Hari ini kami ramai-ramai berangkat ke gedung berwarna biru putih, Dinas Penddikan kami menyebutnya. Kami mengantarkan, Adik saya.
Pergi menuntut ilmu.
Kali ini rumah terasa benar-benar berbeda.
Tidak ada lagi teman berantem. Tidak ada lagi yang bisa saya suruh bawakan tas. Tidak ada lagi yang bisa diminta belikan ini itu. Tidak ada lagi yang bisa dipaksa menemani ke sana ke sini.
Ia akan belajar di universitas. Di kota hujan.
“Semangat ya, Dik. Anak sholeh.”
Itu doa saya. Dalam hati, dalam setiap langkah.
Saya yakin, masa depan yang baik sedang menunggu.
Tantangan pasti banyak. Tapi bukankah itu justru tanda bahwa jalan ini jalan yang benar? Menuntut ilmu memang tak selalu mudah.
Saya mengantarnya dengan kaca mata hitam.
Alasan resmi: biar kelihatan keren.
Alasan sebenarnya: untuk sembunyikan mata yang basah.
Menangis ternyata, ya.
Dan tiba-tiba saya ingat diri saya dulu.
Waktu kembali ke perantauan. Naik bus. Duduk di kursi dekat jendela. Menangis pelan-pelan. Tidak ada yang tahu.
Hari ini rasanya sama. Hanya saja, kali ini saya di kursi pengantar.
Adik ketiga ini—paling sering bikin riuh rumah.
Kadang kami debat soal baju kaos yang dia pakai tanpa izin. Kadang soal parfum saya yang tiba-tiba berkurang. Tadi pagi malah ribut soal Al-Quran: punyaku atau punyanya.
Padahal, kalau saya jujur, sebenarnya dalam hati tak apa juga.
Saya teringat sebuah foto. Tahun 2023.
Saya minta tolong dia bawakan tas. Bawakan segala macam mau saya. Dia lakukan. Tanpa banyak tanya.
Hari ini, giliran dia pergi. Membawa harapan besar.
Rumah akan lebih sunyi. Tidak ada lagi ribut-ribut kecil.

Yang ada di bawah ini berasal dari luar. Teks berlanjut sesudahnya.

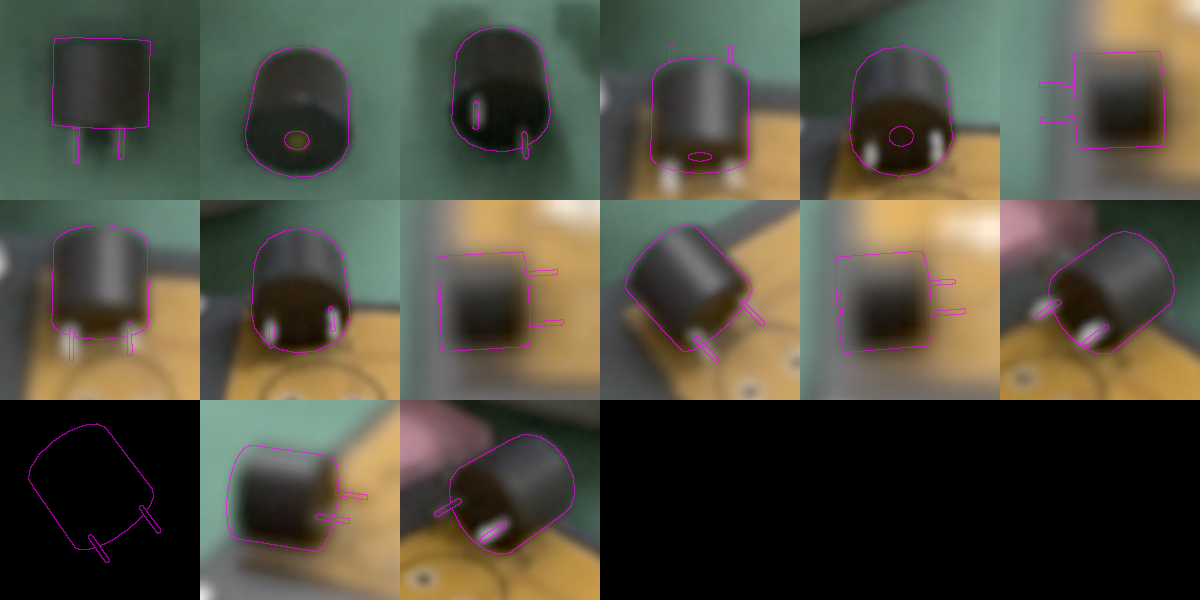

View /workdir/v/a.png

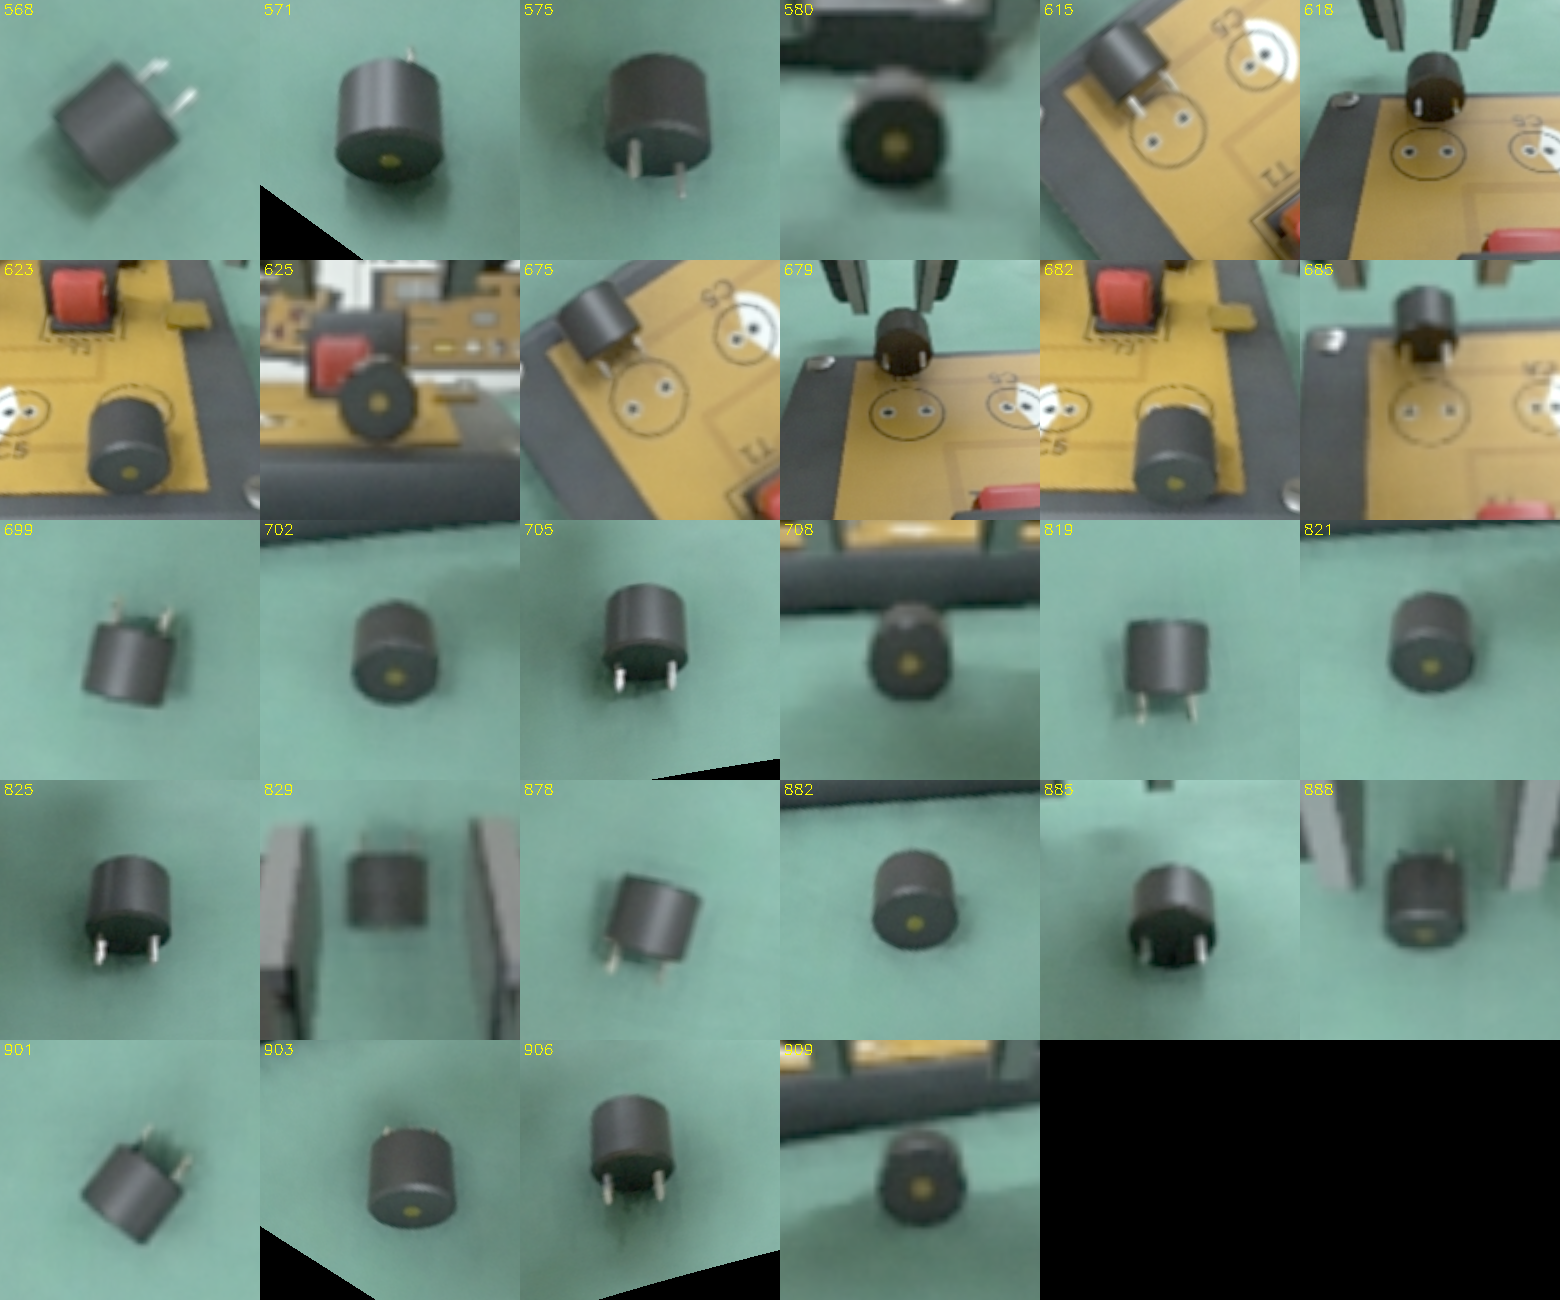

Tapi hati saya harus lapang.
Doa saya sederhana.
Semoga dia sukses.
Semoga ilmunya berkah.
Semoga jadi anak sholeh yang bermanfaat bagi banyak orang.
Air mata saya jatuh juga.
Tapi bukan karena kehilangan.
Karena saya percaya, setiap langkahnya di kota hujan adalah bagian dari doa yang sedang Allah kabulkan.